Nacido en 1988 en una finca arrocera de las afueras de Saigón, Vuong, que fue galardonado con el premio Whiting de poesía en 2016, tenía dos años cuando su familia llegó a Estados Unidos tras pasar más de un año en un campo de refugiados en Filipinas. Fue el primero de sus parientes cercanos que aprendió a leer, pero creció escuchado canciones populares y las historias de su abuela, y su poesía toma la musicalidad de esa tradición oral y la enlaza espléndidamente con su amor por la lengua inglesa.

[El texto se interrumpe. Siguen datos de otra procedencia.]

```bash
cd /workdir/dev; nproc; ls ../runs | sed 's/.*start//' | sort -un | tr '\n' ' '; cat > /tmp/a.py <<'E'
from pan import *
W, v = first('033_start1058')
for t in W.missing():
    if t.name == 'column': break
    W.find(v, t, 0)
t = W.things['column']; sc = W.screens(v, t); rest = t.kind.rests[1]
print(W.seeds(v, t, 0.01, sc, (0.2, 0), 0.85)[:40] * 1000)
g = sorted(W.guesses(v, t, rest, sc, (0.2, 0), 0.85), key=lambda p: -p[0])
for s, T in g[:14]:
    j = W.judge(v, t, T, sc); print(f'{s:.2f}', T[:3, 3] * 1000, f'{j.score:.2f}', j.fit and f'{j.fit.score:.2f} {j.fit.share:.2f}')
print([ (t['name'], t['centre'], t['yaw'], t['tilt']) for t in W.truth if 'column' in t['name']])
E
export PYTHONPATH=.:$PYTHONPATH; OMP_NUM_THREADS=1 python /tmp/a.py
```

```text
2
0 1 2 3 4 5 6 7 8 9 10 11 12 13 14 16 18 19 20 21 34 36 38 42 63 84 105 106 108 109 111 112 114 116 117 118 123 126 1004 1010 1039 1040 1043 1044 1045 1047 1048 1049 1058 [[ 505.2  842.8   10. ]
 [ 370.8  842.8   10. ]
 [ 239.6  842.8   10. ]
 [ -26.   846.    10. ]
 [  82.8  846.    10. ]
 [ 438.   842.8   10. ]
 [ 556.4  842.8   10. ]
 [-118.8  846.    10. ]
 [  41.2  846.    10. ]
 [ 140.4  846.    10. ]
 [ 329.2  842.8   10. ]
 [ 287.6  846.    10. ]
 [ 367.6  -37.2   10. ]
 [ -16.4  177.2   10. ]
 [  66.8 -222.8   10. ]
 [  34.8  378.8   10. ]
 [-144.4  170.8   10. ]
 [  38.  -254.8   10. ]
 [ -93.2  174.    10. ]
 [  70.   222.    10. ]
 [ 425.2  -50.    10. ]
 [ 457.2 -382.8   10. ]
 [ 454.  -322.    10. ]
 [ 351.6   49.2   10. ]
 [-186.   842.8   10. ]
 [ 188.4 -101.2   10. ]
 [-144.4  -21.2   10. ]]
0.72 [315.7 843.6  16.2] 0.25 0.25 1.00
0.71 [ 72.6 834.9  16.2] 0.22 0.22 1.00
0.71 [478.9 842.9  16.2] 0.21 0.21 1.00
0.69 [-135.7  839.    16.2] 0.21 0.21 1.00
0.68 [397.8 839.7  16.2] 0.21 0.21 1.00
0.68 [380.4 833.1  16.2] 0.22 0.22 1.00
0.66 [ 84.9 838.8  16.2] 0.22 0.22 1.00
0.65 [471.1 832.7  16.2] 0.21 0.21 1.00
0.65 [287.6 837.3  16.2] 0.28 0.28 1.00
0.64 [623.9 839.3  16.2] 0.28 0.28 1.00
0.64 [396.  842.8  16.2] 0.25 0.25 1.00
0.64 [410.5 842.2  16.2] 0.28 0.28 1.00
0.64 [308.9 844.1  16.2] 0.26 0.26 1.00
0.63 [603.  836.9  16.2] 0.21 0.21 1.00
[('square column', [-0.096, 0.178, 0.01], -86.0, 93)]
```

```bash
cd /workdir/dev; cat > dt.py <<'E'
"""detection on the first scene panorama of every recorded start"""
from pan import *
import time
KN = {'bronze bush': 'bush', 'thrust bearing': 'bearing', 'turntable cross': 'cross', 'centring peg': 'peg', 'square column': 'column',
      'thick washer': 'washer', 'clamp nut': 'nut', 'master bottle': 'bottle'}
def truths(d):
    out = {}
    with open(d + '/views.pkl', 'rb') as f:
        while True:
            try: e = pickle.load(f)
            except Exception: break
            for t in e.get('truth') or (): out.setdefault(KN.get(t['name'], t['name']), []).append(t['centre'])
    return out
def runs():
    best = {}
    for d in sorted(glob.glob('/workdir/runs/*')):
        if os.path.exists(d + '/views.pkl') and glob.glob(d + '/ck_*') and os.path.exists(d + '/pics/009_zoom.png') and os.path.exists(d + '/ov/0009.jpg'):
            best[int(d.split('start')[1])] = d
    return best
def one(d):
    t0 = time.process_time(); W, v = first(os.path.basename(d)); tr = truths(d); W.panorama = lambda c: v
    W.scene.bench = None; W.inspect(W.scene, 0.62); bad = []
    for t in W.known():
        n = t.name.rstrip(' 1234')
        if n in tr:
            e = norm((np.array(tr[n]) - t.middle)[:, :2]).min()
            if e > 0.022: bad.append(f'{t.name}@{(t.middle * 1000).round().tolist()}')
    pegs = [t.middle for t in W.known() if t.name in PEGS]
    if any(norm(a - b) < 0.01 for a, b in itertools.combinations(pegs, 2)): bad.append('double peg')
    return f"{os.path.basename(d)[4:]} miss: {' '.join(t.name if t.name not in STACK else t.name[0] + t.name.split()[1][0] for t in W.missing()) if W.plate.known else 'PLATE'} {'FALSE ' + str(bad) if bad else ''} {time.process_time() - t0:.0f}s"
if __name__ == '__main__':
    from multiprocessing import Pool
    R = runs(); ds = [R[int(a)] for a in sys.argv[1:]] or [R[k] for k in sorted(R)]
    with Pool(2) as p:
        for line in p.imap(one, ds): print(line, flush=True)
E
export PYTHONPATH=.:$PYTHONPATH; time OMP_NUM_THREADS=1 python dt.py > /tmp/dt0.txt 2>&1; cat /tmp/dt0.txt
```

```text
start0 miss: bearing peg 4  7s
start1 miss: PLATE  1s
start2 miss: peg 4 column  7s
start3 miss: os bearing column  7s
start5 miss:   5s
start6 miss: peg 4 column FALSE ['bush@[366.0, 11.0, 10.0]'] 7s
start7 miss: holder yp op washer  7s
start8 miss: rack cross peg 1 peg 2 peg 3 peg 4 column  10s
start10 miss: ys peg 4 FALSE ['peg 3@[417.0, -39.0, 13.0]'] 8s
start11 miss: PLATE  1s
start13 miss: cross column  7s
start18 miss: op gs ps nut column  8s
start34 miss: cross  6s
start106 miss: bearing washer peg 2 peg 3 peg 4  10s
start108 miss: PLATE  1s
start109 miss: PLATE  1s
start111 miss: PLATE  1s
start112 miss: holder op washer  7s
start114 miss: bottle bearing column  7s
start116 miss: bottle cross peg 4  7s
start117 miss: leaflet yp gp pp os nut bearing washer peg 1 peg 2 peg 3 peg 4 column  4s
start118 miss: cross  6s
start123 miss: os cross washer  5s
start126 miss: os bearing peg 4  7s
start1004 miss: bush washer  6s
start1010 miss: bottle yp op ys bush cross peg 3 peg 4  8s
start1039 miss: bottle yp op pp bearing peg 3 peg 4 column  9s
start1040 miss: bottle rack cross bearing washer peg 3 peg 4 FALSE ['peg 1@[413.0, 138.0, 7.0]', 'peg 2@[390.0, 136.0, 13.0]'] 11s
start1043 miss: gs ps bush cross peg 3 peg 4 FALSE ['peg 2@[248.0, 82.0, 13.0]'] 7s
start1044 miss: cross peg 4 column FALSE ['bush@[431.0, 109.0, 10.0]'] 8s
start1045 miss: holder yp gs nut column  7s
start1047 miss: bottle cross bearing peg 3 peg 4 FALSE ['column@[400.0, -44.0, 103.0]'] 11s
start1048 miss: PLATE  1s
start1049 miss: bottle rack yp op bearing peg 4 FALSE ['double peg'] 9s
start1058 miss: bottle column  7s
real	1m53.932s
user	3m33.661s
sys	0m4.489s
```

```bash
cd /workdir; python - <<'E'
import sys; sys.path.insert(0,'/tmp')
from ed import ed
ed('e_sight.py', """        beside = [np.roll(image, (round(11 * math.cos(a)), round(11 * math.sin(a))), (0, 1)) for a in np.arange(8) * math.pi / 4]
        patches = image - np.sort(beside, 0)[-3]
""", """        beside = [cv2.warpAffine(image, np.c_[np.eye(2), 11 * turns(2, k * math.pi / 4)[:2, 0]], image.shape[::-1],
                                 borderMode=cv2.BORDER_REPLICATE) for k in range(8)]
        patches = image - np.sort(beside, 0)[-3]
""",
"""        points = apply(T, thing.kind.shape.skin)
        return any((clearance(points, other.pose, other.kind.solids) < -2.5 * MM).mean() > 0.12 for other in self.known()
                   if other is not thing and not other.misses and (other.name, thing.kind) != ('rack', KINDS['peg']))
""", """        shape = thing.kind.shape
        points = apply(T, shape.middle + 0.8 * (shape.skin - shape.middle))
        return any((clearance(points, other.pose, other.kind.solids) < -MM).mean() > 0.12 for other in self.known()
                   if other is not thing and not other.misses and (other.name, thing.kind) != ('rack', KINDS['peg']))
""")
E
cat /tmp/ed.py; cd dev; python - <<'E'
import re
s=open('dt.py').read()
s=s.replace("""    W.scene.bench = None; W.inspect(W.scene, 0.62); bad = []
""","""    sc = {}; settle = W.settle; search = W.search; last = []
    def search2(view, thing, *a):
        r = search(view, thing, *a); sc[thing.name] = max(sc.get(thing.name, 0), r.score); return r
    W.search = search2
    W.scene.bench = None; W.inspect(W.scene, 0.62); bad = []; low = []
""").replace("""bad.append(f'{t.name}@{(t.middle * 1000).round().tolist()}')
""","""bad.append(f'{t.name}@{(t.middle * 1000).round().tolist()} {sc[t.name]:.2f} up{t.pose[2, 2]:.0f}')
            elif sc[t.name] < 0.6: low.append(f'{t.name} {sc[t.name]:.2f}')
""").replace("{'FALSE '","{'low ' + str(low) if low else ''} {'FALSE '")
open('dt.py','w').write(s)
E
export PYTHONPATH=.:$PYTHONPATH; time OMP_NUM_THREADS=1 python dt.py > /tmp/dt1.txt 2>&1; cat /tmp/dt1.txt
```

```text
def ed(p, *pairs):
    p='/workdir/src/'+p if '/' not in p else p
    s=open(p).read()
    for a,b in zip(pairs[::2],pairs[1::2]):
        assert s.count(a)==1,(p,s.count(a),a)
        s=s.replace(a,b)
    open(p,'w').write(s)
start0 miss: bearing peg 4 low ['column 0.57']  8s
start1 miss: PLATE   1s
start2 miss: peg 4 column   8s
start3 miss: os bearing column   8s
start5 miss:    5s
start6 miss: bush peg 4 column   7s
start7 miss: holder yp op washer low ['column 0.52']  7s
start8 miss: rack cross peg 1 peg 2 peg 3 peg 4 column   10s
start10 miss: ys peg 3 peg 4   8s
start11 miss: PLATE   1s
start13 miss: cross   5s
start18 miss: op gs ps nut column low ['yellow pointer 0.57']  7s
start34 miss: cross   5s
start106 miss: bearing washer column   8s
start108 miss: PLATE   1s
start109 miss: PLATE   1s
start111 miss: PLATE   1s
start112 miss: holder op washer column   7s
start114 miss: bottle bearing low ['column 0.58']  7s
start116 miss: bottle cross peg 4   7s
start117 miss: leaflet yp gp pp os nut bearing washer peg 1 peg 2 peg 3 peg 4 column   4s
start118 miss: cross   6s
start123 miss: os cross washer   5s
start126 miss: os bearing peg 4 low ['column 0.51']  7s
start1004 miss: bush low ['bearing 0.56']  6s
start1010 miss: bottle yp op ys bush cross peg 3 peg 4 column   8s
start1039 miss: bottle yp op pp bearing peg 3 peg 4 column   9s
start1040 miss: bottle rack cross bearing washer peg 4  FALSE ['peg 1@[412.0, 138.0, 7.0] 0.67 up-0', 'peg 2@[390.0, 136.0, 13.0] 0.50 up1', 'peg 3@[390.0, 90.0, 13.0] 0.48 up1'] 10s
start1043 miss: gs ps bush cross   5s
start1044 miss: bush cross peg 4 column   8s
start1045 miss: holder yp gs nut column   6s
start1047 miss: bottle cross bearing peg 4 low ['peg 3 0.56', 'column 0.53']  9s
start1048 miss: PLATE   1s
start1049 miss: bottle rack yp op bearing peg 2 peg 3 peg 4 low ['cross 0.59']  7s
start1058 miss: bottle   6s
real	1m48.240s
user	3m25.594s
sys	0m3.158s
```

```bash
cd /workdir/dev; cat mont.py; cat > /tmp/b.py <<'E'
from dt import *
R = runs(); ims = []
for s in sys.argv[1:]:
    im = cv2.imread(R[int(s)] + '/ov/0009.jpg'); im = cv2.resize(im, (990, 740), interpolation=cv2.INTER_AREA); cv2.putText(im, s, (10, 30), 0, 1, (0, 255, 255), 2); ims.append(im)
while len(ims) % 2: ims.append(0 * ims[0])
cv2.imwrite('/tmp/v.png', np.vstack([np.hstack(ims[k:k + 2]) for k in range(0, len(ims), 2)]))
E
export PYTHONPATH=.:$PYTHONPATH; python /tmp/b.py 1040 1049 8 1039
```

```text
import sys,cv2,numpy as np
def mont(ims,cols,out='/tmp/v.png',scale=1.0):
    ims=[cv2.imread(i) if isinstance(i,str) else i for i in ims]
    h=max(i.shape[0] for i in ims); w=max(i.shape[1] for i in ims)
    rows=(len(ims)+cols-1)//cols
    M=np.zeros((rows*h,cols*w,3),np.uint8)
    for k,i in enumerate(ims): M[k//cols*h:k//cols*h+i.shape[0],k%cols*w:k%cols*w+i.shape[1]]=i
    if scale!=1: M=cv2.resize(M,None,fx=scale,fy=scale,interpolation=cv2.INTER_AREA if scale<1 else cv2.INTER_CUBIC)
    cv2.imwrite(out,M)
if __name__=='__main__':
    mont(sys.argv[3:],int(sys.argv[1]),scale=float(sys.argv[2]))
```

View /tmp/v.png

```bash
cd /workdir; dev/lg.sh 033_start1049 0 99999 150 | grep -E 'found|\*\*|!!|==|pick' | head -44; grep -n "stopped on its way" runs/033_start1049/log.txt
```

Los poemas de Cielo nocturno con heridas de fuego -así como los anteriores volúmenes No y Burnings- poseen una precisión dúctil que recuerda a la obra de Emily Dickinson combinada con un aprecio por el sonido y los ritmos de las palabras similar al de Gerard Manley Hopkins. El autor sabe crear imágenes sorprendentes (un piano negro en un campo, los muñecos de un pastel de bodas conservados bajo una campana de cristal, o un pastor que sale de una pintura de Caravaggio) y lograr que los silencios y las elisiones de sus versos hablen con la misma fuerza que sus palabras.
Hay en estos poemas una poderosa corriente subterránea emocional que brota de la sinceridad y el candor de Voung y de su capacidad para captar instantes específicos con claridad fotográfica y, al mismo tiempo, una apreciación de la evanescencia de todo lo terrenal. Tanto si escribe sobre la guerra como sobre la familia o el sexo, sus composiciones contienen un presentimiento de la pérdida causada por la violencia, los malentendidos o el simple correr de las hojas del calendario y las manecillas del reloj.
Vuong escribe como emigrante y como homosexual, y sus poemas encierran lo que significa ser un extraño (una “bestia expulsada / del arca”), así como la brutal historia de los prejuicios en Estados Unidos, donde “los árboles conocen / el peso de la historia”. Habla de los terribles viajes por mar que soportan los emigrantes que intentan llegar a Estados Unidos, odiseas oceánicas que recuerdan tanto a los esperanzados periplos de los peregrinos como a las travesías del Atlántico padecidas por los esclavos contra su voluntad, y describe los campos de refugiados como “enfermos de humo y de himnos / cantados a medias”.
A muchos de sus personajes los persiguen los recuerdos (a veces de segunda mano) de la guerra, esa Guerra de Vietnam vivida por su familia en sus propias carnes que se convierte en símbolo de tantas otras libradas desde entonces. En los poemas de Vuong, el tejido diario de la vida, tanto en Vietnam como en Estados Unidos, sufre el desgarro continuo de la intrusión repentina de la violencia lanzada desde el cielo por un helicóptero Huey o un misil Tomahawk, disparada desde el hocico de un AK-47, o que llega en forma de un hombre que “da un revés” a su mujer y “lleva la motosierra a la mesa de la cocina”.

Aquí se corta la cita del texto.